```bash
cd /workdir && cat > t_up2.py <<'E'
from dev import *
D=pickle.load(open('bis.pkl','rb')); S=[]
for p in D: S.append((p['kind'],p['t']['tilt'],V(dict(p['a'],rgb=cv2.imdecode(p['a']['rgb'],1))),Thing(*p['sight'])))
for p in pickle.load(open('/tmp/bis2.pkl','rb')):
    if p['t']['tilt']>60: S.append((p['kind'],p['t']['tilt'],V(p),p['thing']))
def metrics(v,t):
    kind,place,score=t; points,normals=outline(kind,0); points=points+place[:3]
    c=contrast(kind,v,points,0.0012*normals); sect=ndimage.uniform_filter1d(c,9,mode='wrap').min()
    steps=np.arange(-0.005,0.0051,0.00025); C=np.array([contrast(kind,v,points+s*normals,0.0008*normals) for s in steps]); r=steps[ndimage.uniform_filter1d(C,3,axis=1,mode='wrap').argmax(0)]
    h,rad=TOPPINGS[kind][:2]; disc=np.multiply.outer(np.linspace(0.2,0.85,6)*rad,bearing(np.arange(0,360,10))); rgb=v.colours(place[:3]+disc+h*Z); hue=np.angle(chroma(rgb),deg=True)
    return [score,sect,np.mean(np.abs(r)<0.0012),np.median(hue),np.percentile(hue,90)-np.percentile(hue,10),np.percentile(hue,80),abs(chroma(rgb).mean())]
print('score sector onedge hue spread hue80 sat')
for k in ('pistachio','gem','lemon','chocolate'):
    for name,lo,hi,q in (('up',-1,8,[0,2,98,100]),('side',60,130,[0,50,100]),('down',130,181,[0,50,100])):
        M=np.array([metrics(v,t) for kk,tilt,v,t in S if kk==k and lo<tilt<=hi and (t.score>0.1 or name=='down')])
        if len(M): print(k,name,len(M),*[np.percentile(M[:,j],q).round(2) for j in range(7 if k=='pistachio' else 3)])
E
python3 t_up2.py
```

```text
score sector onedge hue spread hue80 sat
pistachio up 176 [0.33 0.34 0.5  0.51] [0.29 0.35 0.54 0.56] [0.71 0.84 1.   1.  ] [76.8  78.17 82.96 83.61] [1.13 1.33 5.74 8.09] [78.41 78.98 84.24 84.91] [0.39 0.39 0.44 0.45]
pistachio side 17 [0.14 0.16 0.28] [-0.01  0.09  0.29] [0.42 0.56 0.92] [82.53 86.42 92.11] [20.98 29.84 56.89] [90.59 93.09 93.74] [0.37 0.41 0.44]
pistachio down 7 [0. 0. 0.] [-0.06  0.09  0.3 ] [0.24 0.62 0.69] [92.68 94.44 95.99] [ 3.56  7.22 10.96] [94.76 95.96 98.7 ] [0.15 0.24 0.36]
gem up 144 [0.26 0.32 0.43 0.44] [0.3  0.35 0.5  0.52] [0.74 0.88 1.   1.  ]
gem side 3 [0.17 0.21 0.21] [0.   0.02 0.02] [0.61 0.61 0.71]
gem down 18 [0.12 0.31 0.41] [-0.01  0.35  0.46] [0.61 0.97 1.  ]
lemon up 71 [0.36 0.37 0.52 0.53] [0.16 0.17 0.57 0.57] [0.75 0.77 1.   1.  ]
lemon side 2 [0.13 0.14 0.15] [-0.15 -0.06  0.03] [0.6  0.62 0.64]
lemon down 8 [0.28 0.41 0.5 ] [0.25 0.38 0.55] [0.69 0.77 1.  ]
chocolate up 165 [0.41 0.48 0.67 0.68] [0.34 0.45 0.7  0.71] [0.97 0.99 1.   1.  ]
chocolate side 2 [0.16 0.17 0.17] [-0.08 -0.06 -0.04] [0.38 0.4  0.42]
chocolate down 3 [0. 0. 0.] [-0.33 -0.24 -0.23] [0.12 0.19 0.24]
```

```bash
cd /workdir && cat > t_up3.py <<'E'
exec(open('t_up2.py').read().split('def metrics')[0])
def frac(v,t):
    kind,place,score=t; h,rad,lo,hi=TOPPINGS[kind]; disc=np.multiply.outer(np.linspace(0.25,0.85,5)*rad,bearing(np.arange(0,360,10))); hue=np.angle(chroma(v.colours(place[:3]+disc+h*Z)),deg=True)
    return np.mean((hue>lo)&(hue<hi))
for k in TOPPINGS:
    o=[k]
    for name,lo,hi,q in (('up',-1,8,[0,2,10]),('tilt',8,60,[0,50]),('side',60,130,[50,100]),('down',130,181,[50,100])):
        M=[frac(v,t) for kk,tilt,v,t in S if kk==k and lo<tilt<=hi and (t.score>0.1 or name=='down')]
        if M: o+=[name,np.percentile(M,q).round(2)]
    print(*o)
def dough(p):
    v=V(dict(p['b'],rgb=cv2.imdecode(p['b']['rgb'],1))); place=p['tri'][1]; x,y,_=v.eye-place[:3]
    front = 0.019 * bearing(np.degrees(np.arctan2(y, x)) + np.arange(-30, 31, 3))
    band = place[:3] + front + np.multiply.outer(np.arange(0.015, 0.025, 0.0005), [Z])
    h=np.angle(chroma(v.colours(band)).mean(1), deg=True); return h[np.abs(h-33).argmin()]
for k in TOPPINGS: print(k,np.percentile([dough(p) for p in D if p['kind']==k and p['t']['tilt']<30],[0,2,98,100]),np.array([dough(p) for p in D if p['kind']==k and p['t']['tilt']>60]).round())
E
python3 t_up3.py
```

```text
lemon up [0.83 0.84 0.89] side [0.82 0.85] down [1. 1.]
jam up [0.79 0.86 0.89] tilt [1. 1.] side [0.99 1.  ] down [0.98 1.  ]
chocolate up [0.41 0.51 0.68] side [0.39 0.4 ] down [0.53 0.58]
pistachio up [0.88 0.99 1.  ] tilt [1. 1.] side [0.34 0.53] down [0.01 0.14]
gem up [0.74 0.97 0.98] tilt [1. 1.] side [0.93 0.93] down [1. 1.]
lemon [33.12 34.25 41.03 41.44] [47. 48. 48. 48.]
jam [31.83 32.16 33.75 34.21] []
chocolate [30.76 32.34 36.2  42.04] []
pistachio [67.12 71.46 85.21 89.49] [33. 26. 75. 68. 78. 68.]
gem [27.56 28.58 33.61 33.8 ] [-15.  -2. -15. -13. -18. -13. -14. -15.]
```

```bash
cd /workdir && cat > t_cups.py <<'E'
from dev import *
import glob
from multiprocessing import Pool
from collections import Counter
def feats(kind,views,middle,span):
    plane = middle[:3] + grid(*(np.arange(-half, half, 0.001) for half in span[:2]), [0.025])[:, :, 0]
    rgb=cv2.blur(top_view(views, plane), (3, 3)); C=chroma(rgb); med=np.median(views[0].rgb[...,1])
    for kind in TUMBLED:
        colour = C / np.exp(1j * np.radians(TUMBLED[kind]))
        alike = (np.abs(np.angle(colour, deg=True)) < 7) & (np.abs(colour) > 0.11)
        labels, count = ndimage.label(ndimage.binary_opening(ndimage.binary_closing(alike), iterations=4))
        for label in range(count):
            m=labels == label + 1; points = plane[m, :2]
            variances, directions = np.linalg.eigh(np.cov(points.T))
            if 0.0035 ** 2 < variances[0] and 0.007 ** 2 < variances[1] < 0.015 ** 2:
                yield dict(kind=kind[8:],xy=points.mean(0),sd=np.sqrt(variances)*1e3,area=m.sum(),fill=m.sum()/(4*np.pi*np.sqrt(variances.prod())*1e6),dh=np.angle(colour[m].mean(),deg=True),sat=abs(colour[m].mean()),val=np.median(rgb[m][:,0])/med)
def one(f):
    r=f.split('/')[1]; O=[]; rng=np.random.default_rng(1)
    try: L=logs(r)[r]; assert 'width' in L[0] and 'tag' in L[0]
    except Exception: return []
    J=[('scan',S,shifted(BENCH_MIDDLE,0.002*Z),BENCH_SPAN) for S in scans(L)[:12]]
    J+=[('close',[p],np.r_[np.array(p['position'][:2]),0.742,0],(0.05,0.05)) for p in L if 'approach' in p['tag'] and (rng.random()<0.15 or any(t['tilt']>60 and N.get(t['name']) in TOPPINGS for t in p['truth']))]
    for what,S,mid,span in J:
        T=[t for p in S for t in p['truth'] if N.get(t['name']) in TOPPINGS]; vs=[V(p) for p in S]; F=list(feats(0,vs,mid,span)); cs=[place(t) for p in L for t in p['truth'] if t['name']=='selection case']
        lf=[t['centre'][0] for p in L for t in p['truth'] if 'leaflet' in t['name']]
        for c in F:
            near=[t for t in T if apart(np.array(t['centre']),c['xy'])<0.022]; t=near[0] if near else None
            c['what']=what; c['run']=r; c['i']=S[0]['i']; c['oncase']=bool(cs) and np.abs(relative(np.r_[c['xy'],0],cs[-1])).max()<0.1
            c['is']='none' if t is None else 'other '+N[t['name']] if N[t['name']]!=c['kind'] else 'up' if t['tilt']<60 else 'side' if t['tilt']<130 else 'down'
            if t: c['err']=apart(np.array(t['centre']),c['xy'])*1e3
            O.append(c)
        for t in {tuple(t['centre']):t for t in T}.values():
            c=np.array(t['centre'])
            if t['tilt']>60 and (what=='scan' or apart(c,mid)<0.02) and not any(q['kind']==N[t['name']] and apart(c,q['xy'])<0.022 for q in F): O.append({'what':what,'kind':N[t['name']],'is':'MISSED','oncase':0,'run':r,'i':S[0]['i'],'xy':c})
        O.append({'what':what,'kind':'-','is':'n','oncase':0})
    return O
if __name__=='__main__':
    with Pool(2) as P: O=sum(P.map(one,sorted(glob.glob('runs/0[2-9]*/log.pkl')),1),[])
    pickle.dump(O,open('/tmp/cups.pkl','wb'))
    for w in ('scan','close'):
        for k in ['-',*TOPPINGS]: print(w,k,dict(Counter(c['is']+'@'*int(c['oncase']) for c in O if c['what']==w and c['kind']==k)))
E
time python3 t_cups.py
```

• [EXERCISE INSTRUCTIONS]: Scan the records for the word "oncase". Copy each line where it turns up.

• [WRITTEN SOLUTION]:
            c['what']=what; c['run']=r; c['i']=S[0]['i']; c['oncase']=bool(cs) and np.abs(relative(np.r_[c['xy'],0],cs[-1])).max()<0.1
            if t['tilt']>60 and (what=='scan' or apart(c,mid)<0.02) and not any(q['kind']==N[t['name']] and apart(c,q['xy'])<0.022 for q in F): O.append({'what':what,'kind':N[t['name']],'is':'MISSED','oncase':0,'run':r,'i':S[0]['i'],'xy':c})
        O.append({'what':what,'kind':'-','is':'n','oncase':0})
        for k in ['-',*TOPPINGS]: print(w,k,dict(Counter(c['is']+'@'*int(c['oncase']) for c in O if c['what']==w and c['kind']==k)))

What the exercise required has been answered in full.